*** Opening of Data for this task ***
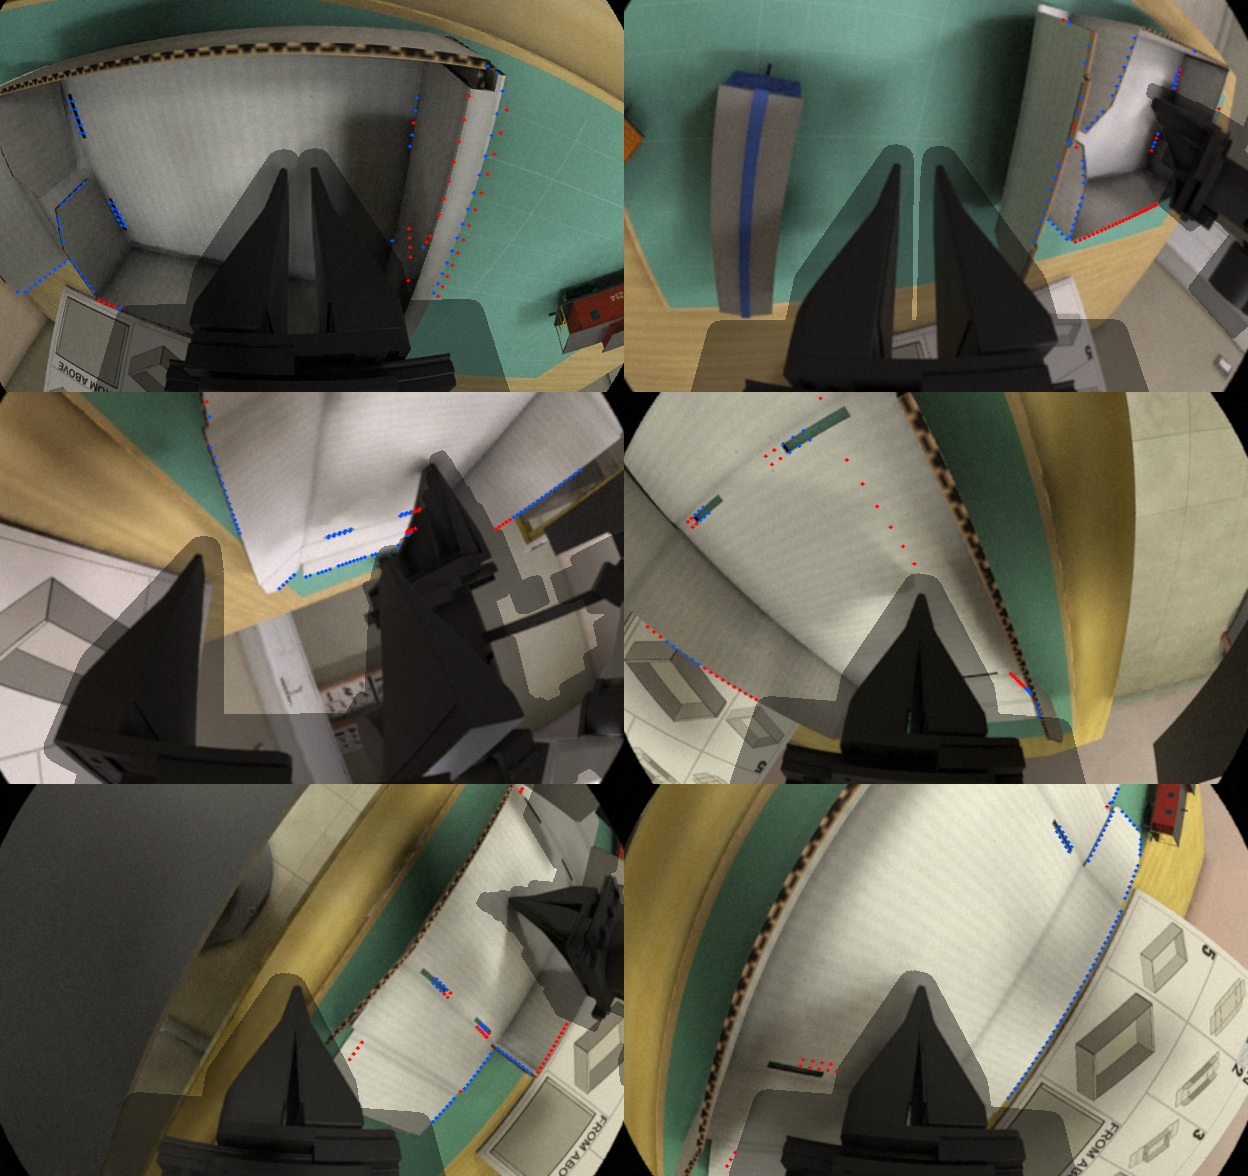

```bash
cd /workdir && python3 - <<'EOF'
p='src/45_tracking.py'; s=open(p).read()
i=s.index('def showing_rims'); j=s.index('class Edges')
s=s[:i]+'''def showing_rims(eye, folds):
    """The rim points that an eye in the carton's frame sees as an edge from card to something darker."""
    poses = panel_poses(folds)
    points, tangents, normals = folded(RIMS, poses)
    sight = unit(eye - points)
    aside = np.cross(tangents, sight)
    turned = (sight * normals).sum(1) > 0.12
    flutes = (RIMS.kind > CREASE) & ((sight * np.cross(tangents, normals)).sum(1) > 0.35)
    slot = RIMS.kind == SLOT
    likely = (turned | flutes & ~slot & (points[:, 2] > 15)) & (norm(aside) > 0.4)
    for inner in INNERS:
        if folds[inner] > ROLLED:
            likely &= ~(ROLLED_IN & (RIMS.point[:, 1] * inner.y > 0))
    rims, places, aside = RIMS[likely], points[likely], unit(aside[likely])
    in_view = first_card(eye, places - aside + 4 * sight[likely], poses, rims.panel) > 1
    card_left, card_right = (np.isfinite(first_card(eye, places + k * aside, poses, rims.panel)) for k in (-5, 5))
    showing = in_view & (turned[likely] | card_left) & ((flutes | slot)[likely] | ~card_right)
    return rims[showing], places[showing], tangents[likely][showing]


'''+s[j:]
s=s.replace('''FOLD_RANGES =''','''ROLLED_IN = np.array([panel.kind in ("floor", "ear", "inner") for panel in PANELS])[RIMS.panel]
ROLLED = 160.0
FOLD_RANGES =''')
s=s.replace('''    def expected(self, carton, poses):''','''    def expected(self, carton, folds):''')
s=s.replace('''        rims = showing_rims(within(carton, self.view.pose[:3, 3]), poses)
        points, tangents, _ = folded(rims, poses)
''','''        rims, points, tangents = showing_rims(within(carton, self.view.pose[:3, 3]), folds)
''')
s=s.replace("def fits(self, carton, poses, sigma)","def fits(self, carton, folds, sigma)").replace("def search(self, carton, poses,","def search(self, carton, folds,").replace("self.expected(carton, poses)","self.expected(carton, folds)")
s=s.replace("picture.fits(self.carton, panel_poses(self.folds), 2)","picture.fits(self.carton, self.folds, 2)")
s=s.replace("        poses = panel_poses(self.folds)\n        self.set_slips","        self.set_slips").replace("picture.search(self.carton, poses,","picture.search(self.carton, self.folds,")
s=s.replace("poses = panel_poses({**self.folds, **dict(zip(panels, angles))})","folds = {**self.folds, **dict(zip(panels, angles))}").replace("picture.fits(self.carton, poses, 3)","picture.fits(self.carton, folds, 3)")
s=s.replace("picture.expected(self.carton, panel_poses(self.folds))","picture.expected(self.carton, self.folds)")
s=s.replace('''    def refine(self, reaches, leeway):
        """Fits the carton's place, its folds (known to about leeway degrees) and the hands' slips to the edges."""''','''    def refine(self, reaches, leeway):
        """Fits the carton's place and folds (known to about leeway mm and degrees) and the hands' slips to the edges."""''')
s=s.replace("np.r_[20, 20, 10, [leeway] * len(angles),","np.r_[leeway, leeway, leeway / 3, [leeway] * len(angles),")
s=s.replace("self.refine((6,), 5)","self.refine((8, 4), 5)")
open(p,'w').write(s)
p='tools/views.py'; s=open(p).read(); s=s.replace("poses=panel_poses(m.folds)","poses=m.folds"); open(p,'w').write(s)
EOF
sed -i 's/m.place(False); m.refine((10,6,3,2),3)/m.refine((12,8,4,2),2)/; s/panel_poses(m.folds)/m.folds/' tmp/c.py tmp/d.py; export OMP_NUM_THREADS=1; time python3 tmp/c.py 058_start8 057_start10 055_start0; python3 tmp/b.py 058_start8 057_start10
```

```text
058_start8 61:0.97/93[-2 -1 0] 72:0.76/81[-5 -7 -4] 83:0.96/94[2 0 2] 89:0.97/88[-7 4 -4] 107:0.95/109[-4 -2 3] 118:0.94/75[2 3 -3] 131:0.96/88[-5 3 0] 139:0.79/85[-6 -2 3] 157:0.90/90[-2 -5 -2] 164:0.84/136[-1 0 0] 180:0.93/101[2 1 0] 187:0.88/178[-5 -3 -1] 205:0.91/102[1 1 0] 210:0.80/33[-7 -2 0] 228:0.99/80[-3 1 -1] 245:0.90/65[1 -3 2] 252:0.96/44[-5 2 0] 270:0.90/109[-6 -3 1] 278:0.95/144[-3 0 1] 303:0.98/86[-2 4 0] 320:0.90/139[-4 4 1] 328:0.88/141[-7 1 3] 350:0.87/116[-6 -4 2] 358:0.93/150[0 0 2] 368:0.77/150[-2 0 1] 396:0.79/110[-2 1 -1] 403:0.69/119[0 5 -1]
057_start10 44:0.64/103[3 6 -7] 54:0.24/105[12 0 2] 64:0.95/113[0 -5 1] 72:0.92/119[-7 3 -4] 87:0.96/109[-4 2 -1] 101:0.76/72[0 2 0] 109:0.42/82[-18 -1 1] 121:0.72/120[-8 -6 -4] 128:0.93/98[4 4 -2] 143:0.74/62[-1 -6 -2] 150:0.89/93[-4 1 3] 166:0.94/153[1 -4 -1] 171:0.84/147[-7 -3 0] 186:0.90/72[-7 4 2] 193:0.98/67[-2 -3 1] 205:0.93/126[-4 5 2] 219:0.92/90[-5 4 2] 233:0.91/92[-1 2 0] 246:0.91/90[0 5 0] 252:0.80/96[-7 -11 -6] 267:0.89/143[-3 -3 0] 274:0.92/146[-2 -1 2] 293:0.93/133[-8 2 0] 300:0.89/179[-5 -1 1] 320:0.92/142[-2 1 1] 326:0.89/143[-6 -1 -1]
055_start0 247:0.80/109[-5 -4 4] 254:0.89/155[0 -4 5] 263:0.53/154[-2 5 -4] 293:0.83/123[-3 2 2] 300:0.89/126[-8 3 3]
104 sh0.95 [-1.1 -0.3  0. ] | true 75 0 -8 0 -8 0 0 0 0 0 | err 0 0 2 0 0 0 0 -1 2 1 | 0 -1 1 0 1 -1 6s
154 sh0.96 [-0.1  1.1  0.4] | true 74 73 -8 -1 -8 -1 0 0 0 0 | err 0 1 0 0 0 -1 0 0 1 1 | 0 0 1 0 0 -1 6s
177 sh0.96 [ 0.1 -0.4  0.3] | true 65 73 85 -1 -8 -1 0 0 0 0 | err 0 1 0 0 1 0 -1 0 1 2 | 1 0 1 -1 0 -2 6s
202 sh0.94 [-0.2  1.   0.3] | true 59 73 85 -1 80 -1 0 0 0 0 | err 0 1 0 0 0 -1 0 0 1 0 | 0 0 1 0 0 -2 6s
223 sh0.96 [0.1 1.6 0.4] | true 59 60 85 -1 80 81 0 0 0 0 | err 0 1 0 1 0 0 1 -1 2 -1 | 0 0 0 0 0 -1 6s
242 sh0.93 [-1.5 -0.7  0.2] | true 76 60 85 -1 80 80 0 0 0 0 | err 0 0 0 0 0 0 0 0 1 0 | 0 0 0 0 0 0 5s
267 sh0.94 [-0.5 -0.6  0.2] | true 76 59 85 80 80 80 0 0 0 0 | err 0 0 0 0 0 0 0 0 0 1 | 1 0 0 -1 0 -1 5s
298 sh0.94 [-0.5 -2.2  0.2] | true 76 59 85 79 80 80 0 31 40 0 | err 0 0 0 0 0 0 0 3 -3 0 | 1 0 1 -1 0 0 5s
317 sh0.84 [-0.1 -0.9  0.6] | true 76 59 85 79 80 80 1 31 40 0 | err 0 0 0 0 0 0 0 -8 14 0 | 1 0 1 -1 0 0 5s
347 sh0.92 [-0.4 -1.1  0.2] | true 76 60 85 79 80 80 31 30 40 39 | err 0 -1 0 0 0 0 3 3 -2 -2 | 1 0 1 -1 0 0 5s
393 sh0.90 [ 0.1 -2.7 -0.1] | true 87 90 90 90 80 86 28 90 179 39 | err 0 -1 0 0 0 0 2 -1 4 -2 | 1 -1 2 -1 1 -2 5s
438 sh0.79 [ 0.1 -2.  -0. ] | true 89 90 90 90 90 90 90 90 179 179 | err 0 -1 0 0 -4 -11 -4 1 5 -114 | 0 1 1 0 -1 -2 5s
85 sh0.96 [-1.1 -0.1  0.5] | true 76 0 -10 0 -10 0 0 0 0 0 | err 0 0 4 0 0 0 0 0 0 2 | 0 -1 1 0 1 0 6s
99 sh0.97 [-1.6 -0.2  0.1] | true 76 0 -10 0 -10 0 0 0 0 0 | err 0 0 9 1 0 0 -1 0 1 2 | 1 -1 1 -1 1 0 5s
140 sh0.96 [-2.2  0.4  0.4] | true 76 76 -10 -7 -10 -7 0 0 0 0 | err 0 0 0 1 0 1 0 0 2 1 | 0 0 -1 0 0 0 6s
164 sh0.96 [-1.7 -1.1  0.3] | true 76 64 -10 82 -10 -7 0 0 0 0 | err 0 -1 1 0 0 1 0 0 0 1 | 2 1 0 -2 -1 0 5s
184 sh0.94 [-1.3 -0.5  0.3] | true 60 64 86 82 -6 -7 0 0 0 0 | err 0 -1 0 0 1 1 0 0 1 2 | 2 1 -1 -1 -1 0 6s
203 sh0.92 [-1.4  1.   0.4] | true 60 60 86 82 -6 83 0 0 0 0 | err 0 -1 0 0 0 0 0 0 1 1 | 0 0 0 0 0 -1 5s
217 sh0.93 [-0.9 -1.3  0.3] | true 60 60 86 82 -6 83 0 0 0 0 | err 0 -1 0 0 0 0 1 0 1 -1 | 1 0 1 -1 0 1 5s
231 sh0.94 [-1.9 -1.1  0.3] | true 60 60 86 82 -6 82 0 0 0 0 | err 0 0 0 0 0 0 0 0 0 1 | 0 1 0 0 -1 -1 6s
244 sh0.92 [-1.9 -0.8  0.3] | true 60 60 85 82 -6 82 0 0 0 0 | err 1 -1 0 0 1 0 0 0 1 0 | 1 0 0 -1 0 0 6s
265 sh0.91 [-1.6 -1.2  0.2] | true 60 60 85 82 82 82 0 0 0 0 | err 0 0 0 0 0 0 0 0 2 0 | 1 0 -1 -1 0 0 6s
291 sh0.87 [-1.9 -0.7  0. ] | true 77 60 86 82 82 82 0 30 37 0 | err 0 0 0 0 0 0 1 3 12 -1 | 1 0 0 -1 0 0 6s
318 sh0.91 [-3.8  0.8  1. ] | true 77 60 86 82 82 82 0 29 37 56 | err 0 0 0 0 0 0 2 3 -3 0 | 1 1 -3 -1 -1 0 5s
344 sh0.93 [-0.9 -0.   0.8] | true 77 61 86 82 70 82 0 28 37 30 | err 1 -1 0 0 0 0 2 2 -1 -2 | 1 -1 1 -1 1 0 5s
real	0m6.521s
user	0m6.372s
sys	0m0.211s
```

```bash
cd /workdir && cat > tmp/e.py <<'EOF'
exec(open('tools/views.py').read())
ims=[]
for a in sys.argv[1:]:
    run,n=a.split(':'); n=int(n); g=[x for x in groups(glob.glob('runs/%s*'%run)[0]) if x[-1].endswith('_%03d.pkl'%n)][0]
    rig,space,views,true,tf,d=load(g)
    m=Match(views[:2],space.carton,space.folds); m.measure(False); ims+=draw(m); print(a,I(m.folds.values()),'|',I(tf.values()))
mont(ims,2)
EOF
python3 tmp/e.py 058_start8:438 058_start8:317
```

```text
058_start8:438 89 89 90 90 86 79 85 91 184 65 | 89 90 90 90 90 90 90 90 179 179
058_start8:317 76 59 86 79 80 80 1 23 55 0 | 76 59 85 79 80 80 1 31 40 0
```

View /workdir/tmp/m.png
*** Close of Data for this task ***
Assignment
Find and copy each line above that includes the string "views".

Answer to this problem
p='tools/views.py'; s=open(p).read(); s=s.replace("poses=panel_poses(m.folds)","poses=m.folds"); open(p,'w').write(s)
exec(open('tools/views.py').read())
    rig,space,views,true,tf,d=load(g)
    m=Match(views[:2],space.carton,space.folds); m.measure(False); ims+=draw(m); print(a,I(m.folds.values()),'|',I(tf.values()))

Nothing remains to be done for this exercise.